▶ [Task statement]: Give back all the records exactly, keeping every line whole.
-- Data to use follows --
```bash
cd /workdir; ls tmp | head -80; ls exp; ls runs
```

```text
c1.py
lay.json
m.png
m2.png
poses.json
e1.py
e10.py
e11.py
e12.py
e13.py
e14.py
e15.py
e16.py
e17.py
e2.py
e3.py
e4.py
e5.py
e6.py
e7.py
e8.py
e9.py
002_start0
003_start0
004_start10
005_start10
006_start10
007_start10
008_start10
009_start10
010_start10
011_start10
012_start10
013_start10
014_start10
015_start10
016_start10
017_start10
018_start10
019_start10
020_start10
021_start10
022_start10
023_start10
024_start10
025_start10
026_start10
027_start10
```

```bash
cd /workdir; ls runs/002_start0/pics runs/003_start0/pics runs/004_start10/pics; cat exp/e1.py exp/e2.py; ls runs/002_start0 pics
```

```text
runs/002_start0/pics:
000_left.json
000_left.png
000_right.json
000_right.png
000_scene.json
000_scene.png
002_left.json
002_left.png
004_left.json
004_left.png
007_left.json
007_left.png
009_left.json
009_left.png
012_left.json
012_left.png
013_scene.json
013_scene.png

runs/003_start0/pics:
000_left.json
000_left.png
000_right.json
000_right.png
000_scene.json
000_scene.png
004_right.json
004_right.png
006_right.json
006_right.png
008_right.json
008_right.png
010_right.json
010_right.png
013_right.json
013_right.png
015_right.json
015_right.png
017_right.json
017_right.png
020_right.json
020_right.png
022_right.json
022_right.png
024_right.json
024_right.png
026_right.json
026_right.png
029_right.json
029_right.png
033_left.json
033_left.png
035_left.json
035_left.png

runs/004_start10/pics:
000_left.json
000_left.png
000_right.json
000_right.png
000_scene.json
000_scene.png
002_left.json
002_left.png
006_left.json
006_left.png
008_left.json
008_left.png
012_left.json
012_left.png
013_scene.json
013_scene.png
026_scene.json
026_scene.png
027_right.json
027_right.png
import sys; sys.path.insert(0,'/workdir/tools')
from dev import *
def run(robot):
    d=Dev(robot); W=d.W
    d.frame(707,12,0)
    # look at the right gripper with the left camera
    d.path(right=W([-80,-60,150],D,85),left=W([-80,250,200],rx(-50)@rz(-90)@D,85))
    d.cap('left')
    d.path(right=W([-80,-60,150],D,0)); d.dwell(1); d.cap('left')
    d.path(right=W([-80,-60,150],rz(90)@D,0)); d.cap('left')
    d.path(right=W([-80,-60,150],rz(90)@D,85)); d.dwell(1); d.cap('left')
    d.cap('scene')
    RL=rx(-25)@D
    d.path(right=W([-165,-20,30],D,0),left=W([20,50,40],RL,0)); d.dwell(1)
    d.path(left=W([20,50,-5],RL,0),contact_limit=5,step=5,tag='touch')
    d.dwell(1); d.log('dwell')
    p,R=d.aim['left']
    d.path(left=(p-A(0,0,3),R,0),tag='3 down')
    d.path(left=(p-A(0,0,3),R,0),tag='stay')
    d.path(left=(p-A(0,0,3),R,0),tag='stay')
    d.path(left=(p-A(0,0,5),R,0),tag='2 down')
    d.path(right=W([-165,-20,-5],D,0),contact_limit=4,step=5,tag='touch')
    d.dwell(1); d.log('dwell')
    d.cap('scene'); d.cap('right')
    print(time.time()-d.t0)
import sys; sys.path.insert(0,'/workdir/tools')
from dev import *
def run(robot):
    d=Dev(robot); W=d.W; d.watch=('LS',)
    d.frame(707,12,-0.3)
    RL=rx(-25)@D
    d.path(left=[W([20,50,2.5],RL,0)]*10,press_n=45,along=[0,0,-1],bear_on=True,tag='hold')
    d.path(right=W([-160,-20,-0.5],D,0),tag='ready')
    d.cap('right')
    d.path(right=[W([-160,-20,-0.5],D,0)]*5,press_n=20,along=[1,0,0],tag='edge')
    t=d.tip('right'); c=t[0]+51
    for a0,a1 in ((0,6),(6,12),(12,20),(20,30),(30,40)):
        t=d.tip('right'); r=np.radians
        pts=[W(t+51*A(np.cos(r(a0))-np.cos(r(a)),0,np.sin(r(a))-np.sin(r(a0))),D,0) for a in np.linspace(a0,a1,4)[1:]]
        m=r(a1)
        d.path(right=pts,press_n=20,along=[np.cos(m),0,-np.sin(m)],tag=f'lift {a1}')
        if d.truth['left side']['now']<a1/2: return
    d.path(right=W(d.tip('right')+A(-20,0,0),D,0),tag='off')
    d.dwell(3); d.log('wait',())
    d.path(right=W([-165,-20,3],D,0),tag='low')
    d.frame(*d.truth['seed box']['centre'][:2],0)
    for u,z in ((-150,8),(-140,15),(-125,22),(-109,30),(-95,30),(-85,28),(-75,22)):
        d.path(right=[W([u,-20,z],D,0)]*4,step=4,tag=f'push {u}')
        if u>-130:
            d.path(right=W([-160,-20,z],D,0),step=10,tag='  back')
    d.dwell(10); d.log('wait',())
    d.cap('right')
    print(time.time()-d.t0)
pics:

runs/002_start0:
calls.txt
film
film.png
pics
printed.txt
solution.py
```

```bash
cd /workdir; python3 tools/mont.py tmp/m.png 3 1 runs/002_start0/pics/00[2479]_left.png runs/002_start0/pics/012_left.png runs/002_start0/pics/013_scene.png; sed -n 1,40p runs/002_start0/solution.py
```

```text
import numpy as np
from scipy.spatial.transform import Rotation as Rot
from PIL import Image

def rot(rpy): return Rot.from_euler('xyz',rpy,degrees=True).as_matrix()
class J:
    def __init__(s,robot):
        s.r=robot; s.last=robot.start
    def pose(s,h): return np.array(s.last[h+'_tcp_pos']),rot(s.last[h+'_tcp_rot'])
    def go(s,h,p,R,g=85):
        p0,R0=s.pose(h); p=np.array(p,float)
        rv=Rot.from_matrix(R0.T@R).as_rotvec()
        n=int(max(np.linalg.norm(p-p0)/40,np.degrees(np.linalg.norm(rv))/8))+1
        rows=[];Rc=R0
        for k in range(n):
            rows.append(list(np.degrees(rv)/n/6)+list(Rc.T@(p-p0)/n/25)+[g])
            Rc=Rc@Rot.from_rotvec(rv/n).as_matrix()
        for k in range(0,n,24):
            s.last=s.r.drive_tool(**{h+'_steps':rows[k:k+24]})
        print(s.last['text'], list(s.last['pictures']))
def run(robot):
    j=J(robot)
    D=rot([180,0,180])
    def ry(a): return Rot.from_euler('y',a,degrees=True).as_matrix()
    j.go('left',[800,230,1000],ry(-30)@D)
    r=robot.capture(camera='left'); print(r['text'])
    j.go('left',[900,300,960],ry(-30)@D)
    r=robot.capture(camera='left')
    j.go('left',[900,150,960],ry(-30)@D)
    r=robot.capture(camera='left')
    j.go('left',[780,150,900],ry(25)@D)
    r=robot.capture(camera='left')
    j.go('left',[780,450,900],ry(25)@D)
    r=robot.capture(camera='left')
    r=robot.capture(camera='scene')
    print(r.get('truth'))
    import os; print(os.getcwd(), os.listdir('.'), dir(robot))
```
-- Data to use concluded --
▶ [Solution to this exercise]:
```bash
cd /workdir; ls tmp | head -80; ls exp; ls runs
```

```text
c1.py
lay.json
m.png
m2.png
poses.json
e1.py
e10.py
e11.py
e12.py
e13.py
e14.py
e15.py
e16.py
e17.py
e2.py
e3.py
e4.py
e5.py
e6.py
e7.py
e8.py
e9.py
002_start0
003_start0
004_start10
005_start10
006_start10
007_start10
008_start10
009_start10
010_start10
011_start10
012_start10
013_start10
014_start10
015_start10
016_start10
017_start10
018_start10
019_start10
020_start10
021_start10
022_start10
023_start10
024_start10
025_start10
026_start10
027_start10
```

```bash
cd /workdir; ls runs/002_start0/pics runs/003_start0/pics runs/004_start10/pics; cat exp/e1.py exp/e2.py; ls runs/002_start0 pics
```

```text
runs/002_start0/pics:
000_left.json
000_left.png
000_right.json
000_right.png
000_scene.json
000_scene.png
002_left.json
002_left.png
004_left.json
004_left.png
007_left.json
007_left.png
009_left.json
009_left.png
012_left.json
012_left.png
013_scene.json
013_scene.png

runs/003_start0/pics:
000_left.json
000_left.png
000_right.json
000_right.png
000_scene.json
000_scene.png
004_right.json
004_right.png
006_right.json
006_right.png
008_right.json
008_right.png
010_right.json
010_right.png
013_right.json
013_right.png
015_right.json
015_right.png
017_right.json
017_right.png
020_right.json
020_right.png
022_right.json
022_right.png
024_right.json
024_right.png
026_right.json
026_right.png
029_right.json
029_right.png
033_left.json
033_left.png
035_left.json
035_left.png

runs/004_start10/pics:
000_left.json
000_left.png
000_right.json
000_right.png
000_scene.json
000_scene.png
002_left.json
002_left.png
006_left.json
006_left.png
008_left.json
008_left.png
012_left.json
012_left.png
013_scene.json
013_scene.png
026_scene.json
026_scene.png
027_right.json
027_right.png
import sys; sys.path.insert(0,'/workdir/tools')
from dev import *
def run(robot):
    d=Dev(robot); W=d.W
    d.frame(707,12,0)
    # look at the right gripper with the left camera
    d.path(right=W([-80,-60,150],D,85),left=W([-80,250,200],rx(-50)@rz(-90)@D,85))
    d.cap('left')
    d.path(right=W([-80,-60,150],D,0)); d.dwell(1); d.cap('left')
    d.path(right=W([-80,-60,150],rz(90)@D,0)); d.cap('left')
    d.path(right=W([-80,-60,150],rz(90)@D,85)); d.dwell(1); d.cap('left')
    d.cap('scene')
    RL=rx(-25)@D
    d.path(right=W([-165,-20,30],D,0),left=W([20,50,40],RL,0)); d.dwell(1)
    d.path(left=W([20,50,-5],RL,0),contact_limit=5,step=5,tag='touch')
    d.dwell(1); d.log('dwell')
    p,R=d.aim['left']
    d.path(left=(p-A(0,0,3),R,0),tag='3 down')
    d.path(left=(p-A(0,0,3),R,0),tag='stay')
    d.path(left=(p-A(0,0,3),R,0),tag='stay')
    d.path(left=(p-A(0,0,5),R,0),tag='2 down')
    d.path(right=W([-165,-20,-5],D,0),contact_limit=4,step=5,tag='touch')
    d.dwell(1); d.log('dwell')
    d.cap('scene'); d.cap('right')
    print(time.time()-d.t0)
import sys; sys.path.insert(0,'/workdir/tools')
from dev import *
def run(robot):
    d=Dev(robot); W=d.W; d.watch=('LS',)
    d.frame(707,12,-0.3)
    RL=rx(-25)@D
    d.path(left=[W([20,50,2.5],RL,0)]*10,press_n=45,along=[0,0,-1],bear_on=True,tag='hold')
    d.path(right=W([-160,-20,-0.5],D,0),tag='ready')
    d.cap('right')
    d.path(right=[W([-160,-20,-0.5],D,0)]*5,press_n=20,along=[1,0,0],tag='edge')
    t=d.tip('right'); c=t[0]+51
    for a0,a1 in ((0,6),(6,12),(12,20),(20,30),(30,40)):
        t=d.tip('right'); r=np.radians
        pts=[W(t+51*A(np.cos(r(a0))-np.cos(r(a)),0,np.sin(r(a))-np.sin(r(a0))),D,0) for a in np.linspace(a0,a1,4)[1:]]
        m=r(a1)
        d.path(right=pts,press_n=20,along=[np.cos(m),0,-np.sin(m)],tag=f'lift {a1}')
        if d.truth['left side']['now']<a1/2: return
    d.path(right=W(d.tip('right')+A(-20,0,0),D,0),tag='off')
    d.dwell(3); d.log('wait',())
    d.path(right=W([-165,-20,3],D,0),tag='low')
    d.frame(*d.truth['seed box']['centre'][:2],0)
    for u,z in ((-150,8),(-140,15),(-125,22),(-109,30),(-95,30),(-85,28),(-75,22)):
        d.path(right=[W([u,-20,z],D,0)]*4,step=4,tag=f'push {u}')
        if u>-130:
            d.path(right=W([-160,-20,z],D,0),step=10,tag='  back')
    d.dwell(10); d.log('wait',())
    d.cap('right')
    print(time.time()-d.t0)
pics:

runs/002_start0:
calls.txt
film
film.png
pics
printed.txt
solution.py
```

```bash
cd /workdir; python3 tools/mont.py tmp/m.png 3 1 runs/002_start0/pics/00[2479]_left.png runs/002_start0/pics/012_left.png runs/002_start0/pics/013_scene.png; sed -n 1,40p runs/002_start0/solution.py
```

```text
import numpy as np
from scipy.spatial.transform import Rotation as Rot
from PIL import Image

def rot(rpy): return Rot.from_euler('xyz',rpy,degrees=True).as_matrix()
class J:
    def __init__(s,robot):
        s.r=robot; s.last=robot.start
    def pose(s,h): return np.array(s.last[h+'_tcp_pos']),rot(s.last[h+'_tcp_rot'])
    def go(s,h,p,R,g=85):
        p0,R0=s.pose(h); p=np.array(p,float)
        rv=Rot.from_matrix(R0.T@R).as_rotvec()
        n=int(max(np.linalg.norm(p-p0)/40,np.degrees(np.linalg.norm(rv))/8))+1
        rows=[];Rc=R0
        for k in range(n):
            rows.append(list(np.degrees(rv)/n/6)+list(Rc.T@(p-p0)/n/25)+[g])
            Rc=Rc@Rot.from_rotvec(rv/n).as_matrix()
        for k in range(0,n,24):
            s.last=s.r.drive_tool(**{h+'_steps':rows[k:k+24]})
        print(s.last['text'], list(s.last['pictures']))
def run(robot):
    j=J(robot)
    D=rot([180,0,180])
    def ry(a): return Rot.from_euler('y',a,degrees=True).as_matrix()
    j.go('left',[800,230,1000],ry(-30)@D)
    r=robot.capture(camera='left'); print(r['text'])
    j.go('left',[900,300,960],ry(-30)@D)
    r=robot.capture(camera='left')
    j.go('left',[900,150,960],ry(-30)@D)
    r=robot.capture(camera='left')
    j.go('left',[780,150,900],ry(25)@D)
    r=robot.capture(camera='left')
    j.go('left',[780,450,900],ry(25)@D)
    r=robot.capture(camera='left')
    r=robot.capture(camera='scene')
    print(r.get('truth'))
    import os; print(os.getcwd(), os.listdir('.'), dir(robot))
```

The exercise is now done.